For the avoidance of doubt, Initial Consenting Creditors are eligible to receive the Additional Consent Fee but are not eligible to receive the Second Wave Consent Fee. In addition, the offer contained in this notice is subject to the full terms and conditions of the Restructuring Support Agreement which can be reviewed at the website identified above.

Any other requests for information from the Company can be directed to the Company, Ashurst LLP, Kirkland & Ellis and/or Moelis & Company at the following contact details:

Company

Paul Fenby
Paul.Fenby@asiarmplc.com

Ashurst LLP

Bertie Mehigan
Bertie.Mehigan@ashurst.com

Darinne Ko
Darinne.Ko@ashurst.com

Advisors to the ad hoc committee of Noteholders

Kirkland & Ellis LLP

Damien Coles
Damien.Coles@kirkland.com

Louise Coffey
Louise.Coffey@kirkland.com

Moelis & Company

Bert Grisel
Bert.Grisel@moelis.com

Chris Liu
Chris.Liu@moelis.com

Terrence Chan
Terrence.Chan@moelis.com

In accordance with normal practice, none of the Trustee or any of its officers, employees or affiliates expresses any opinion on the information set out in this letter. Noteholders who are unsure about the impact of such information should seek their own independent financial, legal and taxation advice.
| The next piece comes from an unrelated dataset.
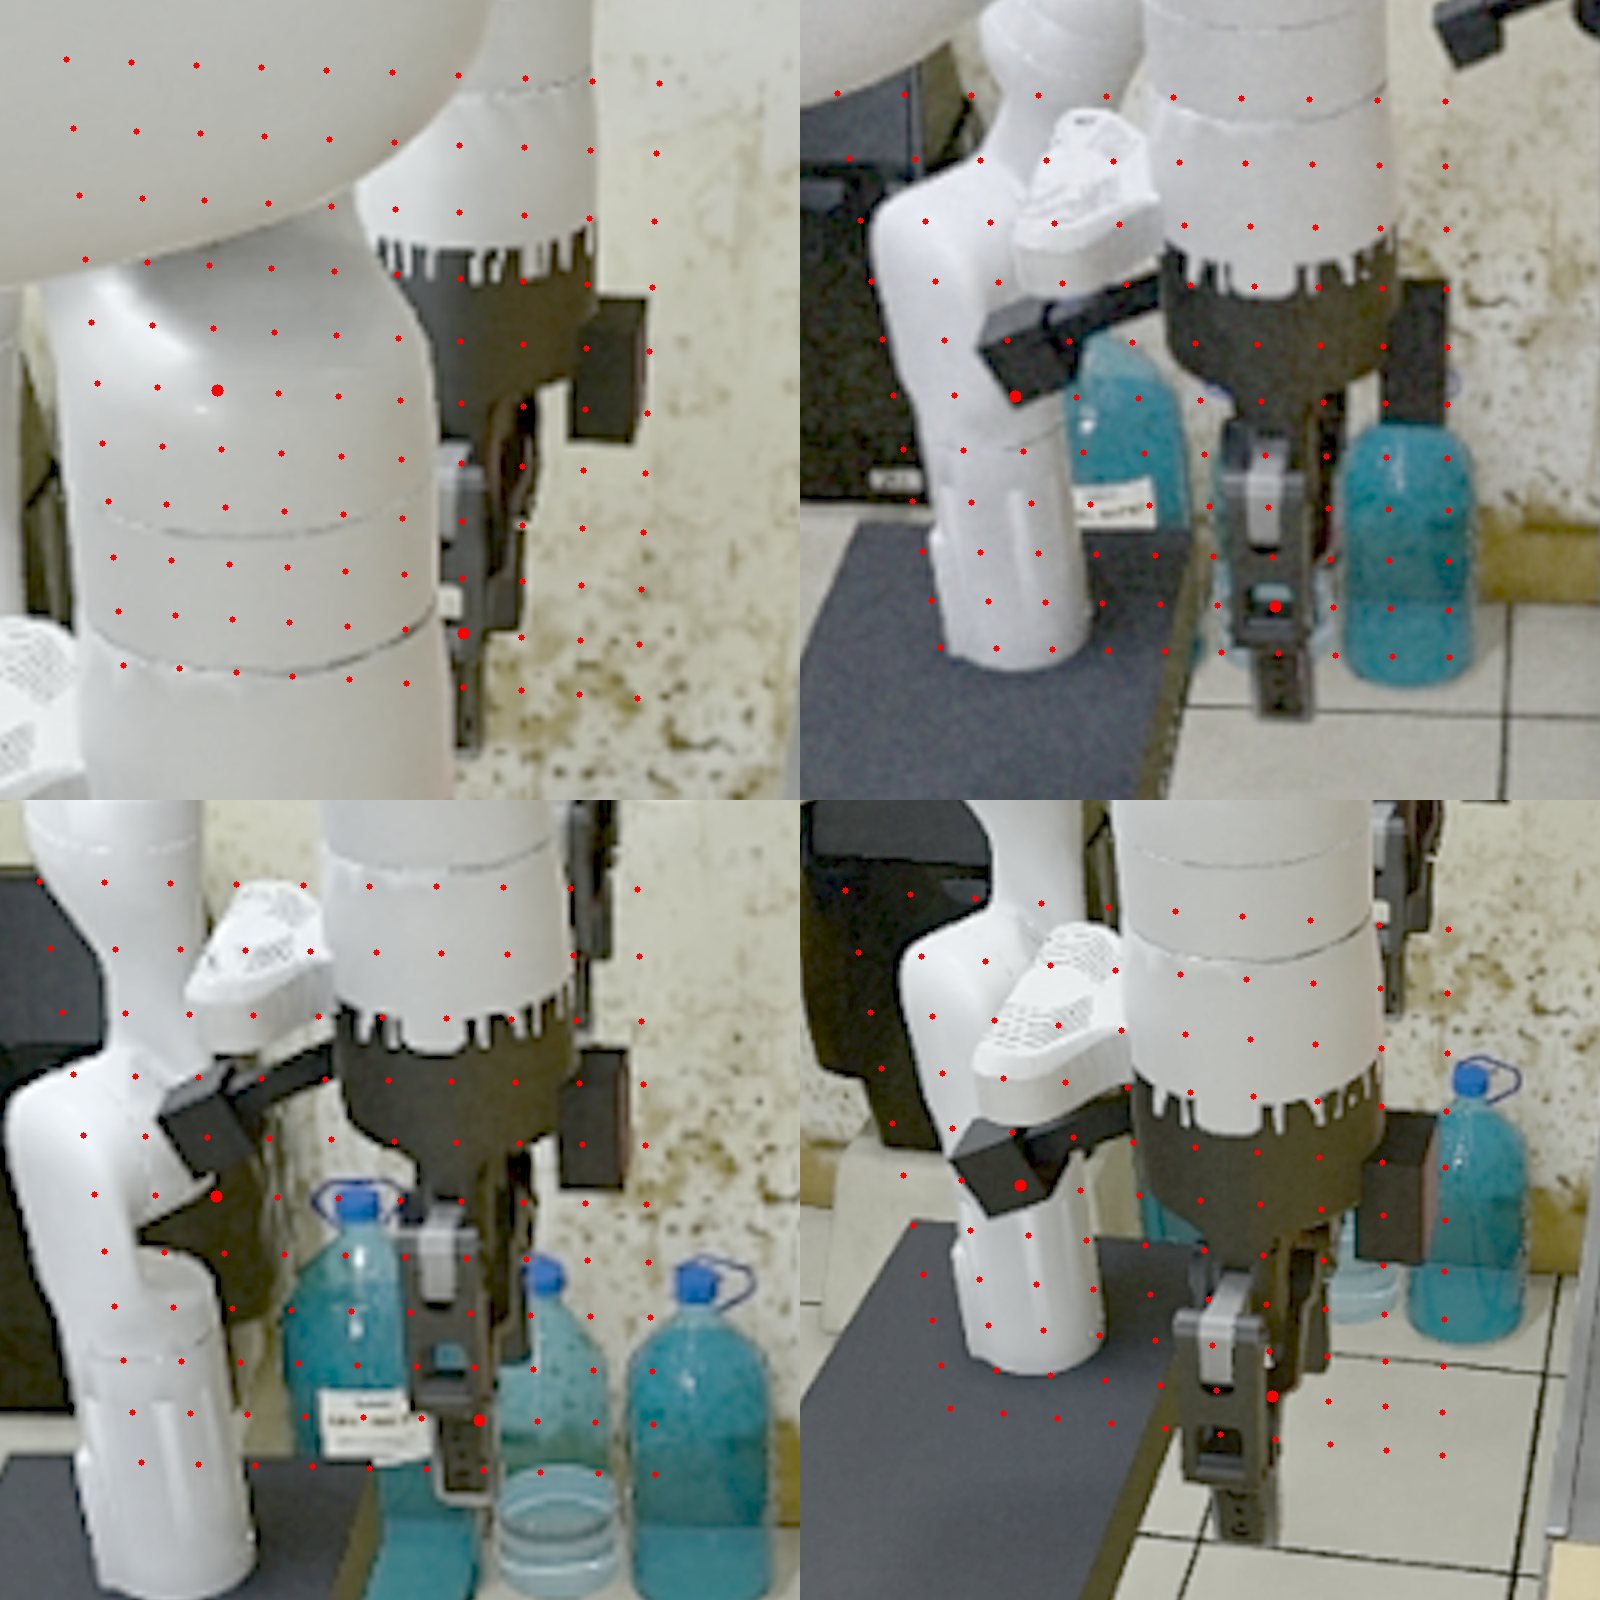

Nothing in this notice shall be deemed to be, a solicitation of votes within the meaning of the U.S. Bankruptcy Code or otherwise, and, for the avoidance of doubt, the acceptance of the offer contained in this notice by any holder of the 2017 Notes shall not constitute an acceptance of a chapter 15 filing or any plan of reorganization pursuant to any solicitation of votes within the meaning of the U.S. Bankruptcy Code or otherwise.